Os responsáveis por estabelecerem o ensino dentro da AIBA são os artistas que chegaram
com a Missão Artística Francesa, trazendo consigo a tradição da escola francesa neoclássica.
As práticas pedagógicas propostas nesse período baseavam-se principalmente no ensino de
desenho, a partir de premissas como “cópia de modelos, na imitação de atitudes, no
desenvolvimento de habilidades manuais e de hábitos de precisão, na organização e na limpeza”
(FERNANDES, 2016, p.80).
A pedagogia tradicional, com diferentes vertentes, continua fazendo parte da lógica
educacional, mesmo após Pombal expulsar os jesuítas, fundamentando-se no liberalismo
político e desvinculando-se, em certa medida, da igreja católica, ainda que a influência dessa no
ensino continue presente. Os ideais iluministas são a referência que Pombal tenta instalar no
sistema de ensino e que seguem até o início do século XX(SAVIANI, 2011, p.76), quando
surge a pedagogia escola novista.
no ano de 1896, acontece, no Rio de Janeiro, a primeira exibição cinematográfica,
marcando a chegada do cinema no Brasil, que é introduzido no país a passos lentos e alcança
setores exclusivos da sociedade brasileira.
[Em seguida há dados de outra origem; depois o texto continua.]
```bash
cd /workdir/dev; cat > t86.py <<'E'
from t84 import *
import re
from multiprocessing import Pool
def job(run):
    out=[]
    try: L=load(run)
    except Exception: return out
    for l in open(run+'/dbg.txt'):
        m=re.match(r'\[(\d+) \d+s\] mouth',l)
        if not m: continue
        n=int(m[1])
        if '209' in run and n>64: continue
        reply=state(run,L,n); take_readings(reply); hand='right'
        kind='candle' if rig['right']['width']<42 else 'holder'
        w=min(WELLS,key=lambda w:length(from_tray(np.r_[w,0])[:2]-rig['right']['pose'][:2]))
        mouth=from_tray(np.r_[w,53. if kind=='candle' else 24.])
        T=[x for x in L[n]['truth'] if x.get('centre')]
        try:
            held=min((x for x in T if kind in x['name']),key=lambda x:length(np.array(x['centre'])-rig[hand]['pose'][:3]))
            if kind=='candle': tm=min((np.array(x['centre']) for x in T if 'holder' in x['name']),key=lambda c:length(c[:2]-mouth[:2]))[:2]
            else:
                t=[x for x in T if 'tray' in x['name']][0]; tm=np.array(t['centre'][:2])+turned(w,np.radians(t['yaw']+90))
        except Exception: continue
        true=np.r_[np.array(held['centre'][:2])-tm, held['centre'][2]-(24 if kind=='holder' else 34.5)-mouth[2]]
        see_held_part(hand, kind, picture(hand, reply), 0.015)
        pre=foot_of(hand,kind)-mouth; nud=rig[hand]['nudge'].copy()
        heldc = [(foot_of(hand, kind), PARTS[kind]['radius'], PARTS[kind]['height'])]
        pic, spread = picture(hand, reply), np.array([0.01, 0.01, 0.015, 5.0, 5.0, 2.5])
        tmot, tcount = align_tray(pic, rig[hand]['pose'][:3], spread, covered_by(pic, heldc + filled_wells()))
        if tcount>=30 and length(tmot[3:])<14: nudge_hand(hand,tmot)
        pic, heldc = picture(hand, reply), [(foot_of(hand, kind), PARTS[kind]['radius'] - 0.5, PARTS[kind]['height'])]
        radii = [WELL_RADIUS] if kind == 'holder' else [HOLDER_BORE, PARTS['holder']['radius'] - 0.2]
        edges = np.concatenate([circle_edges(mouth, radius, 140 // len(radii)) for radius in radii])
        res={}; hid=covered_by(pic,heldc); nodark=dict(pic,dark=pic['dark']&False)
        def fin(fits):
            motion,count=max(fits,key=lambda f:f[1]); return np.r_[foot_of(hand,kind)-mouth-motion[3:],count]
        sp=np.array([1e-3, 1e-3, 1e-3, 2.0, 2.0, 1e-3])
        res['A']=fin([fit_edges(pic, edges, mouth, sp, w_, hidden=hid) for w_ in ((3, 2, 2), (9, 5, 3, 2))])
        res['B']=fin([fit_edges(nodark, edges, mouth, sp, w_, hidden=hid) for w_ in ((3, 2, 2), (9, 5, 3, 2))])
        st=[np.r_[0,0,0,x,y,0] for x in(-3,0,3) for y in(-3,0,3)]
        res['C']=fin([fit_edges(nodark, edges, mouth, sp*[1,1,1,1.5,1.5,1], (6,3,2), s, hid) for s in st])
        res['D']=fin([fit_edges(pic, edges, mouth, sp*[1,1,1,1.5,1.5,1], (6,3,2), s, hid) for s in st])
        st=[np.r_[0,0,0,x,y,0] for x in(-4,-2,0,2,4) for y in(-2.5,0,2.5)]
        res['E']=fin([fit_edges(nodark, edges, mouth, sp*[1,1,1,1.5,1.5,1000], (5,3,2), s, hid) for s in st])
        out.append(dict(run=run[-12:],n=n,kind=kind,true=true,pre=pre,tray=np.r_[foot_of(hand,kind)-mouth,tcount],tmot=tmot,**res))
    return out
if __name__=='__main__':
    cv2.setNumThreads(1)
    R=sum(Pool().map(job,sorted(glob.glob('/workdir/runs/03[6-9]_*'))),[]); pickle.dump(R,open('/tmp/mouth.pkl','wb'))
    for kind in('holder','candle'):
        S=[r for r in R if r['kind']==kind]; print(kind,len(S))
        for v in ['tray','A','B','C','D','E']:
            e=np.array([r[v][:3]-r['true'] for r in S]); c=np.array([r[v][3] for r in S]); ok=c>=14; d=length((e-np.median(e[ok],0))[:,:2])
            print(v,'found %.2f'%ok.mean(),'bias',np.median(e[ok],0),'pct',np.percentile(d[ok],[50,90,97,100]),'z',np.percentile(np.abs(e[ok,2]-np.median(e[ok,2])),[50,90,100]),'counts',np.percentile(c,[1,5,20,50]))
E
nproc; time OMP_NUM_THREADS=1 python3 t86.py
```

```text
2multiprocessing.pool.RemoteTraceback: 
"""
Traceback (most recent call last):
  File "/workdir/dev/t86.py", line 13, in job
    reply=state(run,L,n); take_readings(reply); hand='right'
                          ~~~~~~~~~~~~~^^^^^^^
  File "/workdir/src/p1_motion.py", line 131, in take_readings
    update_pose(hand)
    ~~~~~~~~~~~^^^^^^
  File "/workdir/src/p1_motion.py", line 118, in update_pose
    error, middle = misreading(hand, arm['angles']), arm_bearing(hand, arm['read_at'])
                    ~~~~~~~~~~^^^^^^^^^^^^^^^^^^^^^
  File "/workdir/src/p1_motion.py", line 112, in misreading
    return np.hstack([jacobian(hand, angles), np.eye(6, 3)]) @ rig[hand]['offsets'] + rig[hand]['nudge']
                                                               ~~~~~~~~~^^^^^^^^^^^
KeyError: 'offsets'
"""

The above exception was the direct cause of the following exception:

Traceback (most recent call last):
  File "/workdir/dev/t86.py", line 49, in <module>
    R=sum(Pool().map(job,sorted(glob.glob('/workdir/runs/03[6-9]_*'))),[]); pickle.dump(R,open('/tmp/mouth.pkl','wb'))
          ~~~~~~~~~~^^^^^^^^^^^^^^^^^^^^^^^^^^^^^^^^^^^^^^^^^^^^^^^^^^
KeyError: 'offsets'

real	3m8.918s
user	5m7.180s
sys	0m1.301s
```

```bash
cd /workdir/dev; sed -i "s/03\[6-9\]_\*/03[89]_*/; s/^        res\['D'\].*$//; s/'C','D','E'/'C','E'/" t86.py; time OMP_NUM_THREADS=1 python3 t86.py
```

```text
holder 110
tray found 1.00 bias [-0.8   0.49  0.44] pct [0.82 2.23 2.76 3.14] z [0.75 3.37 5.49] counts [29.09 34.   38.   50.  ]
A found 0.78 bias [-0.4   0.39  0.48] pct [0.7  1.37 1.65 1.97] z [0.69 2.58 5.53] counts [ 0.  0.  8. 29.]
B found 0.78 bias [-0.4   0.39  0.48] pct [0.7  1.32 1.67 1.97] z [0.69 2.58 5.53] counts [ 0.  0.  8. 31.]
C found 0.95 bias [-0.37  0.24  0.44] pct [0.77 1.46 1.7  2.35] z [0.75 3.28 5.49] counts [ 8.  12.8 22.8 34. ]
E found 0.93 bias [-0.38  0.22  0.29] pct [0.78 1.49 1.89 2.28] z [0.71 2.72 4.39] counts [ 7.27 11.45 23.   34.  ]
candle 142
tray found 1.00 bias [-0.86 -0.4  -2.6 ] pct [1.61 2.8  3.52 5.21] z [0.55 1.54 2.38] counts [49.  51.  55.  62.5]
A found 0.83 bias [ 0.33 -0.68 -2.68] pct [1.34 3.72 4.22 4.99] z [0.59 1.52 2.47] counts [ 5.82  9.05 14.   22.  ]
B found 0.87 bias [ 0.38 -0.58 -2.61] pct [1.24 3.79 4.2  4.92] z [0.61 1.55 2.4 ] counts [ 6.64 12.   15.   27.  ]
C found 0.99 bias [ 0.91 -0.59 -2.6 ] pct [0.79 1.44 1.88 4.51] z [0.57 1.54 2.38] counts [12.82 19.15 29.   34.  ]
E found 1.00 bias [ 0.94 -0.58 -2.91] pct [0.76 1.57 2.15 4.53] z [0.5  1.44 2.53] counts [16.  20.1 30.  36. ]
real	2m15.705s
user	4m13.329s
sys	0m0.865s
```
Aqui se valorizam, especialmente, as produções de
caráter educativo que, de certa maneira, advinham das propostas dos irmãos Lumiére, que
advogavam por um olhar voltado “para o registro social e antropológico” (VILAÇA, 2013, p.
58).
Já no ano de 1910, tem-se registro de uma feira de cinema educativo que aconteceu em
São Paulo e realizou a exibição de diversos materiais audiovisuais, muitos dos quais brasileiros.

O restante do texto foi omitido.